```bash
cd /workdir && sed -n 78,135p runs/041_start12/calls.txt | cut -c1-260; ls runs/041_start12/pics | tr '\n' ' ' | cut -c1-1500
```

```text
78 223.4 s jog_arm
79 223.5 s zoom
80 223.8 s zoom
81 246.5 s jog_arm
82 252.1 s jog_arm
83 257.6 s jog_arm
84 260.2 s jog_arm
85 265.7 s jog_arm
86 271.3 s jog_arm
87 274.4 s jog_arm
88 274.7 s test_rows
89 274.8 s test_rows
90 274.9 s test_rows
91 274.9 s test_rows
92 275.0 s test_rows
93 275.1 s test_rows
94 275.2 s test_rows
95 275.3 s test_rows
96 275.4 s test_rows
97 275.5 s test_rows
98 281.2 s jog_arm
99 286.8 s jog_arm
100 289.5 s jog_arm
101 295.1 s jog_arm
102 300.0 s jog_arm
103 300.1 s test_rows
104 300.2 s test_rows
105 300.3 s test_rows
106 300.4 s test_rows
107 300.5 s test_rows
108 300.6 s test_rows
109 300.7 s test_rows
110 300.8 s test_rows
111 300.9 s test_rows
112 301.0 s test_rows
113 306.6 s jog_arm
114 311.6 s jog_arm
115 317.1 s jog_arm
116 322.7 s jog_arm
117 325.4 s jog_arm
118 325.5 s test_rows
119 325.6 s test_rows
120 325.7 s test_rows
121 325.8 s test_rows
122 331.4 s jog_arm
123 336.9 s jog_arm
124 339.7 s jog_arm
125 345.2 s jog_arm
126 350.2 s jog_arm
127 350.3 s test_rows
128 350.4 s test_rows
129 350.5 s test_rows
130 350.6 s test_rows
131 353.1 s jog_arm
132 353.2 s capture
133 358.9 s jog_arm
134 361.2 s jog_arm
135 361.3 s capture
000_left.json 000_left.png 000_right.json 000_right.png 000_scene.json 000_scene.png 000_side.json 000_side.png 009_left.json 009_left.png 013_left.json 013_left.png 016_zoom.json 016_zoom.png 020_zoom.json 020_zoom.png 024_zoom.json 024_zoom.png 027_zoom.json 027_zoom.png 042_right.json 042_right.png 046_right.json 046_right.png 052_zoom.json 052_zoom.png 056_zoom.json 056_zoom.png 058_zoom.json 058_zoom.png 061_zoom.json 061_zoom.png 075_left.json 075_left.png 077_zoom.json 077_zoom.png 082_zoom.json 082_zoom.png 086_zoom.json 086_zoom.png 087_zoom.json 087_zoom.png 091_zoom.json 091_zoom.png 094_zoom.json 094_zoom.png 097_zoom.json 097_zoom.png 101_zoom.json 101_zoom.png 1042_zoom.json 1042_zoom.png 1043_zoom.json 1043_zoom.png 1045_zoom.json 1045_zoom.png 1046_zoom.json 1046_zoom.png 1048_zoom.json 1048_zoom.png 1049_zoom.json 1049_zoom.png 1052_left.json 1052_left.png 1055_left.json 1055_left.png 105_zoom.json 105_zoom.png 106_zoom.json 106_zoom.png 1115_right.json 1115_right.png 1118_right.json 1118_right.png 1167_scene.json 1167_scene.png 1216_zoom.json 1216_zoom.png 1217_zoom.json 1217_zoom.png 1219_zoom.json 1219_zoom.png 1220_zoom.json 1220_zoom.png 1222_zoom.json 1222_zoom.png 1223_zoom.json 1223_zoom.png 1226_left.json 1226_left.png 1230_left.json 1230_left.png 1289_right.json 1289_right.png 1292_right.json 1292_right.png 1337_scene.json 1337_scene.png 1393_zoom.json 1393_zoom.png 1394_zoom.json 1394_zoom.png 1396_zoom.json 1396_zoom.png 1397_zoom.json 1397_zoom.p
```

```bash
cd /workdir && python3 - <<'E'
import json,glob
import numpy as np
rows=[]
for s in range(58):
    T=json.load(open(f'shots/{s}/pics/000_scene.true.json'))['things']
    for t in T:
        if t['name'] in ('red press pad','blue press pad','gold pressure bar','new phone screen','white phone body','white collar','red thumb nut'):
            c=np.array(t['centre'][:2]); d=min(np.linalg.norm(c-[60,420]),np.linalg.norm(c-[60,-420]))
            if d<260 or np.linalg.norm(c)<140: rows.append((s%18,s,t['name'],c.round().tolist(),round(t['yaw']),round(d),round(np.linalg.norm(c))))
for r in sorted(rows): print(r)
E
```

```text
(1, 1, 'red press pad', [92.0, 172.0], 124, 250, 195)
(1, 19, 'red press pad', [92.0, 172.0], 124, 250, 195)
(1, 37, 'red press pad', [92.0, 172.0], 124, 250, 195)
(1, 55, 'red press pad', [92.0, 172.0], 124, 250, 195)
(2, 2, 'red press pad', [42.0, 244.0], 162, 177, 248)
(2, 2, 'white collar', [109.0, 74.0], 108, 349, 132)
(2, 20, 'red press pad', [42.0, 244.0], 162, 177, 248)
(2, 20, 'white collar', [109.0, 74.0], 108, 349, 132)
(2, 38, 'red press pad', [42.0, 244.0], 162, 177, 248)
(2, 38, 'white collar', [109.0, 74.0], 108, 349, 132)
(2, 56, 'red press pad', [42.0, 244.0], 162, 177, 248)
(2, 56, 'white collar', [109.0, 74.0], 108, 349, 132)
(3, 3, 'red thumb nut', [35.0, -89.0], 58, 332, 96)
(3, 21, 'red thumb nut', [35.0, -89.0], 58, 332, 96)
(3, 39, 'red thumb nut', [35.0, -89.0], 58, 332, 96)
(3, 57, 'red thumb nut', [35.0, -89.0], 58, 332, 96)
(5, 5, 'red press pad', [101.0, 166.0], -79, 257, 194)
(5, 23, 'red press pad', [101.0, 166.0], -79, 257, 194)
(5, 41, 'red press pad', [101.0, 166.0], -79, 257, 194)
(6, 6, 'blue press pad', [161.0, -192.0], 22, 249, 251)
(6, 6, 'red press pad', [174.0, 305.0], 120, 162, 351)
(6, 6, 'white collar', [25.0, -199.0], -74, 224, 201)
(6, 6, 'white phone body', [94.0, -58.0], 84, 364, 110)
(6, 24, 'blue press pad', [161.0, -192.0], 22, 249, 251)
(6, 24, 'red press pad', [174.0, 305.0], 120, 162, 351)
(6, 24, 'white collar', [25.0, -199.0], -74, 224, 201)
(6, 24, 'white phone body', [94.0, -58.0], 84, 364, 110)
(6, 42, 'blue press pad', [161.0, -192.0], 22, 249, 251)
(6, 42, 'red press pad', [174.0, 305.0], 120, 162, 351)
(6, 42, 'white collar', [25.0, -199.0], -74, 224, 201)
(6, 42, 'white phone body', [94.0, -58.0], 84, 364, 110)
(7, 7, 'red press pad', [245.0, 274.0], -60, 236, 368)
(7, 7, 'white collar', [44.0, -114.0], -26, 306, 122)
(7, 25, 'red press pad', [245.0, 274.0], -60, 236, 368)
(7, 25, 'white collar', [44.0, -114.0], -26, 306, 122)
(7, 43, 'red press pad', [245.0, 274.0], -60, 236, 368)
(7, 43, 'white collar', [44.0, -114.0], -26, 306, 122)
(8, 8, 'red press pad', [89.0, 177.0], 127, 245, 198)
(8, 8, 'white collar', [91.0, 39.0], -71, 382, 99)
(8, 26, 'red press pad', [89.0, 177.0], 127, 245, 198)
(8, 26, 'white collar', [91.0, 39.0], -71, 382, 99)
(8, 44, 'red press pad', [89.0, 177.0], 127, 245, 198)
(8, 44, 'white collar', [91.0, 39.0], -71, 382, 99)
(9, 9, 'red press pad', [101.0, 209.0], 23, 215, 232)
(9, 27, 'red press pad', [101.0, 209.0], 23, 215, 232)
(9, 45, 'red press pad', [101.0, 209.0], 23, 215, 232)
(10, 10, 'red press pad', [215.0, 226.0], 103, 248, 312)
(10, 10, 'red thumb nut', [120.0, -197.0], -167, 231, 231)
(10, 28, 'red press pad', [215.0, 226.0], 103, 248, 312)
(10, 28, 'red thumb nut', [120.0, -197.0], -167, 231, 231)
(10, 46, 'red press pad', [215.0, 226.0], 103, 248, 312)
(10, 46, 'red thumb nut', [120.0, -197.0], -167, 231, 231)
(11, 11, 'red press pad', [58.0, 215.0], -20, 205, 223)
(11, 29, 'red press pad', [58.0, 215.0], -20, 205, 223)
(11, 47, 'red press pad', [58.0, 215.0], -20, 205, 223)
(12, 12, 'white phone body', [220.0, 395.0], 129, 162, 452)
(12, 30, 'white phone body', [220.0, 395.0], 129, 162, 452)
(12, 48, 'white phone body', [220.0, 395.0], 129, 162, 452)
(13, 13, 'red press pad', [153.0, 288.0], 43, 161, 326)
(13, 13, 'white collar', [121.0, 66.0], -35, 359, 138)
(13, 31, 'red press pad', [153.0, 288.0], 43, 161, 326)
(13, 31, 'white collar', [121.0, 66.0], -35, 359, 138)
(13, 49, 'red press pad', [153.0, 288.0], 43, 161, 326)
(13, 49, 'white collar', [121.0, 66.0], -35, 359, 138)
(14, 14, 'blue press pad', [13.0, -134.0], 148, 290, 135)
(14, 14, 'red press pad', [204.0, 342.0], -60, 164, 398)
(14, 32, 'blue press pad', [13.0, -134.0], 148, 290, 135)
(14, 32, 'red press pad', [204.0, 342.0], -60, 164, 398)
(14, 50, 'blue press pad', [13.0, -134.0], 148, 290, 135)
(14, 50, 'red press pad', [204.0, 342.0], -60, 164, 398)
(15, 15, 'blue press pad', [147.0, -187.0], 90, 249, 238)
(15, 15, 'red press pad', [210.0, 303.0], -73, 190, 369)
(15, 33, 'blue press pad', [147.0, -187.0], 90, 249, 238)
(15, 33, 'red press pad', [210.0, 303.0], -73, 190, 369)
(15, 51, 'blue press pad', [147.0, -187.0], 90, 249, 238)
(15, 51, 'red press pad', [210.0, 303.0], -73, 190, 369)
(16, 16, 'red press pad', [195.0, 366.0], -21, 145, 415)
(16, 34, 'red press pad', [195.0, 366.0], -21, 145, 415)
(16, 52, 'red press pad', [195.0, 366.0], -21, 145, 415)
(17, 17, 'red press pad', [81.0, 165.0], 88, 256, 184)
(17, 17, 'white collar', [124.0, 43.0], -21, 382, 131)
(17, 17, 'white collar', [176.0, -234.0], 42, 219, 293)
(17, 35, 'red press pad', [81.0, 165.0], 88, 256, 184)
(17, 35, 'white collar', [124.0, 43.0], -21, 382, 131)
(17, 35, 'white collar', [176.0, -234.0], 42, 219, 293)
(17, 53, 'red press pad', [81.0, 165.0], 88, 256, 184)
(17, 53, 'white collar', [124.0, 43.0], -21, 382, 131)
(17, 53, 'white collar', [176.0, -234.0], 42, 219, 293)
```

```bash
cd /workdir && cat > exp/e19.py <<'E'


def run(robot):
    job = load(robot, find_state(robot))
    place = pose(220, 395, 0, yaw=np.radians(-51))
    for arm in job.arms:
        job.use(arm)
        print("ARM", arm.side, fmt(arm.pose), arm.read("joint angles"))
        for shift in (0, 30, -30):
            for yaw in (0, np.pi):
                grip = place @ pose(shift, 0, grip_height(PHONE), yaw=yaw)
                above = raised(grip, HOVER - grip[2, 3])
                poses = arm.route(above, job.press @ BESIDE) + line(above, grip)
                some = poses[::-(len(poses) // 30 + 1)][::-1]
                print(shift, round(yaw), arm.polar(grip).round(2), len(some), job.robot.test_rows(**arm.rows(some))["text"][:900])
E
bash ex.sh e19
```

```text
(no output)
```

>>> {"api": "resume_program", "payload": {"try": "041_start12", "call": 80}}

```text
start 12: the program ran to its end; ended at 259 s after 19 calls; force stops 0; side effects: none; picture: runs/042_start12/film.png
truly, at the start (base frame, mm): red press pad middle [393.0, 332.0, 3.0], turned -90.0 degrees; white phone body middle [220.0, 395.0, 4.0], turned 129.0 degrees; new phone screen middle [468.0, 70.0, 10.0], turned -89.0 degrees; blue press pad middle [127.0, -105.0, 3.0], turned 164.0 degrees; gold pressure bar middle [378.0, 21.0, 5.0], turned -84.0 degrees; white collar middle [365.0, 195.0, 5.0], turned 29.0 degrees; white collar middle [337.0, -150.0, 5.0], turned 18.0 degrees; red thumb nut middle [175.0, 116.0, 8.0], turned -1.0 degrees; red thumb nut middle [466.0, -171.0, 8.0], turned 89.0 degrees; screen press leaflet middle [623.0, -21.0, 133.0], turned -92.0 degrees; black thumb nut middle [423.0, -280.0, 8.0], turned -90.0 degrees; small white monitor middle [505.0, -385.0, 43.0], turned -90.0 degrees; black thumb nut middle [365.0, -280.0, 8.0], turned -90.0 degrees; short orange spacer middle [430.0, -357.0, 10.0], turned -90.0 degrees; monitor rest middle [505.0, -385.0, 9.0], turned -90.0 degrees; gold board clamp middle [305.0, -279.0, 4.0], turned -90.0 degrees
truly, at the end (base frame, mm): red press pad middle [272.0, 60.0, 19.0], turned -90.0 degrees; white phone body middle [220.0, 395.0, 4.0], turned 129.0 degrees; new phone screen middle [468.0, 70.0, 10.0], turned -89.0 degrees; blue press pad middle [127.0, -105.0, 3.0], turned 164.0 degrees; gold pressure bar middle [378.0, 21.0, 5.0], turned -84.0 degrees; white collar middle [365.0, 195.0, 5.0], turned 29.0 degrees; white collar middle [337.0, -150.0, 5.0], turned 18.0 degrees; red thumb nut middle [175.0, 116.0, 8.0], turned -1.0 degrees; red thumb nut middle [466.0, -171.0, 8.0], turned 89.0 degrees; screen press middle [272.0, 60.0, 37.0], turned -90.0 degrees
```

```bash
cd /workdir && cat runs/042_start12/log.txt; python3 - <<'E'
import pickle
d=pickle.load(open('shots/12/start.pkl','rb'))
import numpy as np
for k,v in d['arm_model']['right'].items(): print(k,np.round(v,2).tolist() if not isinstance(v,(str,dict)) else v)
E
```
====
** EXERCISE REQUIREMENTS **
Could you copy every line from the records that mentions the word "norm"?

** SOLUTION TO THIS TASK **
            c=np.array(t['centre'][:2]); d=min(np.linalg.norm(c-[60,420]),np.linalg.norm(c-[60,-420]))
            if d<260 or np.linalg.norm(c)<140: rows.append((s%18,s,t['name'],c.round().tolist(),round(t['yaw']),round(d),round(np.linalg.norm(c))))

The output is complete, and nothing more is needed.